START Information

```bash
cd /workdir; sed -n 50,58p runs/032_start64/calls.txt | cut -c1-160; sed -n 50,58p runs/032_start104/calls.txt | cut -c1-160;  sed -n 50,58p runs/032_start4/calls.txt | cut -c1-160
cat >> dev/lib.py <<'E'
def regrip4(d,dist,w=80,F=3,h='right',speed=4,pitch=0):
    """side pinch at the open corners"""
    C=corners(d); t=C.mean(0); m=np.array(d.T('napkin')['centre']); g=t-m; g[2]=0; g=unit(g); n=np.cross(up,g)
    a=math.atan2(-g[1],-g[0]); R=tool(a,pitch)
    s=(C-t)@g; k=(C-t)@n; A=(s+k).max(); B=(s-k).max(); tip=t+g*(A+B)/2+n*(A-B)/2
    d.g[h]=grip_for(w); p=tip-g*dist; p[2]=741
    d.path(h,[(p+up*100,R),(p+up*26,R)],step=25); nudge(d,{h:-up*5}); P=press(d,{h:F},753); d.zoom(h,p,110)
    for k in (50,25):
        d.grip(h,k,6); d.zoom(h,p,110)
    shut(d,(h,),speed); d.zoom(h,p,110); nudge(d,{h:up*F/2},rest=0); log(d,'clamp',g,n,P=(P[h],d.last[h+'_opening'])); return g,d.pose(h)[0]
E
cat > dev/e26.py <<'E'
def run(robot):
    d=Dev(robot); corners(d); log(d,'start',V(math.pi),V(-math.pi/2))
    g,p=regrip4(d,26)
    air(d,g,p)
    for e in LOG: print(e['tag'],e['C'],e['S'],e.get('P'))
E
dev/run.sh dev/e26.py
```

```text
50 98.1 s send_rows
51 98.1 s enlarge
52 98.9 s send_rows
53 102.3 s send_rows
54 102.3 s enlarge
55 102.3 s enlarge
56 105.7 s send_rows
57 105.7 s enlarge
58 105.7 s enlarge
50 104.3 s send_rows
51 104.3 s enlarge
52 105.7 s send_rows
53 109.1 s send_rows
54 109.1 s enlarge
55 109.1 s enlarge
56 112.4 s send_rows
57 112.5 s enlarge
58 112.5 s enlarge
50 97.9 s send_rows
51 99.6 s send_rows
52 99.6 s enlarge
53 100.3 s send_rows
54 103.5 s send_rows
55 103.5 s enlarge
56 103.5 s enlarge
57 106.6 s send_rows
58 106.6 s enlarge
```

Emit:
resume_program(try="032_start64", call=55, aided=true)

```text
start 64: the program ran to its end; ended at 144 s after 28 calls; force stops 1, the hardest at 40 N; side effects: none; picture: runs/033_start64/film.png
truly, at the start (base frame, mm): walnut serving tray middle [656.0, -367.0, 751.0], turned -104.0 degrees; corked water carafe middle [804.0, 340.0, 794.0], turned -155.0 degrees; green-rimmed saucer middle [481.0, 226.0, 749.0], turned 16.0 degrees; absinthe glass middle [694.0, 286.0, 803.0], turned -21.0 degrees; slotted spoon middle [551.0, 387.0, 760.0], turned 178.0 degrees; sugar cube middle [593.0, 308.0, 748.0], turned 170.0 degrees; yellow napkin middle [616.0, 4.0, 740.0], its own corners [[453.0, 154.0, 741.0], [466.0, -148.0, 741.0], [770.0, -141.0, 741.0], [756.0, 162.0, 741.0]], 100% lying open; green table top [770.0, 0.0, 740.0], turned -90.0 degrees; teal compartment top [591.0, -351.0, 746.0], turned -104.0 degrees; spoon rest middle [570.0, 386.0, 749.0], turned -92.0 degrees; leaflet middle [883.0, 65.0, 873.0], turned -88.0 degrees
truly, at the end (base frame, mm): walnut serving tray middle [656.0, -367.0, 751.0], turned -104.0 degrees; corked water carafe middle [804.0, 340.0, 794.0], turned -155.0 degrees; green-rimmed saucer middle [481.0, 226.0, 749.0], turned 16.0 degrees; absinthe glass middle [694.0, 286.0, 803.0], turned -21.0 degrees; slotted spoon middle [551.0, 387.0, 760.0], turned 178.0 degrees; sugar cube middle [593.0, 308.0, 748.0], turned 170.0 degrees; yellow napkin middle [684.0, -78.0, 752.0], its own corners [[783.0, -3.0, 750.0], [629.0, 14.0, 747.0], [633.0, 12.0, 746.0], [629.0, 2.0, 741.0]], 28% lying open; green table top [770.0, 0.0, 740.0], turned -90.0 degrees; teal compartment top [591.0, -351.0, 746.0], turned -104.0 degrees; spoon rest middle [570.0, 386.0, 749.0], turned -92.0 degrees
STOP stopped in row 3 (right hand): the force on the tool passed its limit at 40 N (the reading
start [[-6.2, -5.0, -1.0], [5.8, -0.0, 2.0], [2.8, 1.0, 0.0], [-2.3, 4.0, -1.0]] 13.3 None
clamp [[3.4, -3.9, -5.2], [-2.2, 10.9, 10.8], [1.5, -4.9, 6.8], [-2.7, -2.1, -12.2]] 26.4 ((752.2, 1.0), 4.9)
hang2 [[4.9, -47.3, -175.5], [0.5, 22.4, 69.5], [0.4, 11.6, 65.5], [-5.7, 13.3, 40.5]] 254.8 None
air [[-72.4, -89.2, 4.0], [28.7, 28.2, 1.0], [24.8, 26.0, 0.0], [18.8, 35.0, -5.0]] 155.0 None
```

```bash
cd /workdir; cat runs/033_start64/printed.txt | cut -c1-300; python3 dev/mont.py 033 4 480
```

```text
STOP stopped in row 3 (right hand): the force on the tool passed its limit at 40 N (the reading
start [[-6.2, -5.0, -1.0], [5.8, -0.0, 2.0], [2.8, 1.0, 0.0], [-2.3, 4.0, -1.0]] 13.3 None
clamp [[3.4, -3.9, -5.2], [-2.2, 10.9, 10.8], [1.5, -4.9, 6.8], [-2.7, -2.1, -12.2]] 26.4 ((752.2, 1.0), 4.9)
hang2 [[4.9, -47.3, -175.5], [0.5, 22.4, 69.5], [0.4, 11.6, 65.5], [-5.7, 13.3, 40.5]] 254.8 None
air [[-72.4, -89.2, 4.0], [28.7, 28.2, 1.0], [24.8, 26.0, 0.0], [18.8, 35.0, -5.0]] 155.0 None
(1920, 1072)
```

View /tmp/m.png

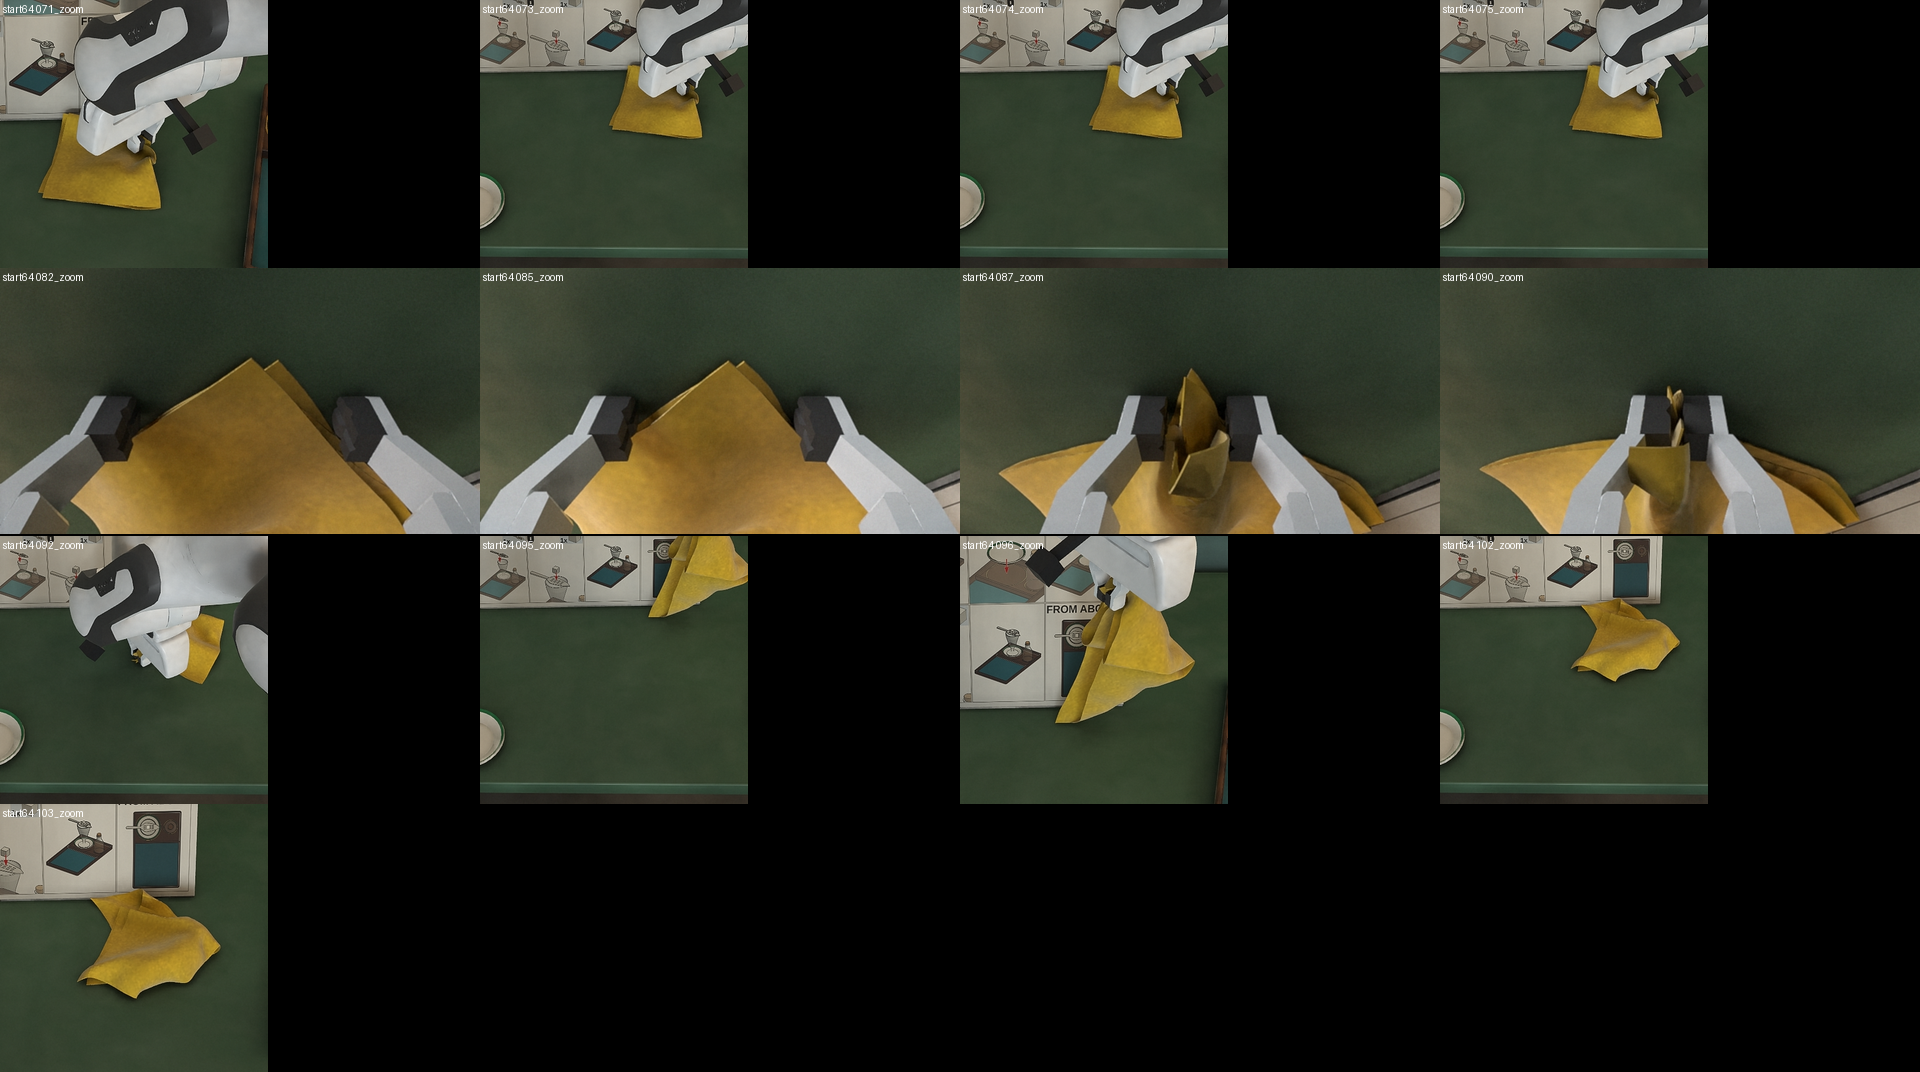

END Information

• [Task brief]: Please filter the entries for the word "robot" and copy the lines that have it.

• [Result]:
def run(robot):
    d=Dev(robot); corners(d); log(d,'start',V(math.pi),V(-math.pi/2))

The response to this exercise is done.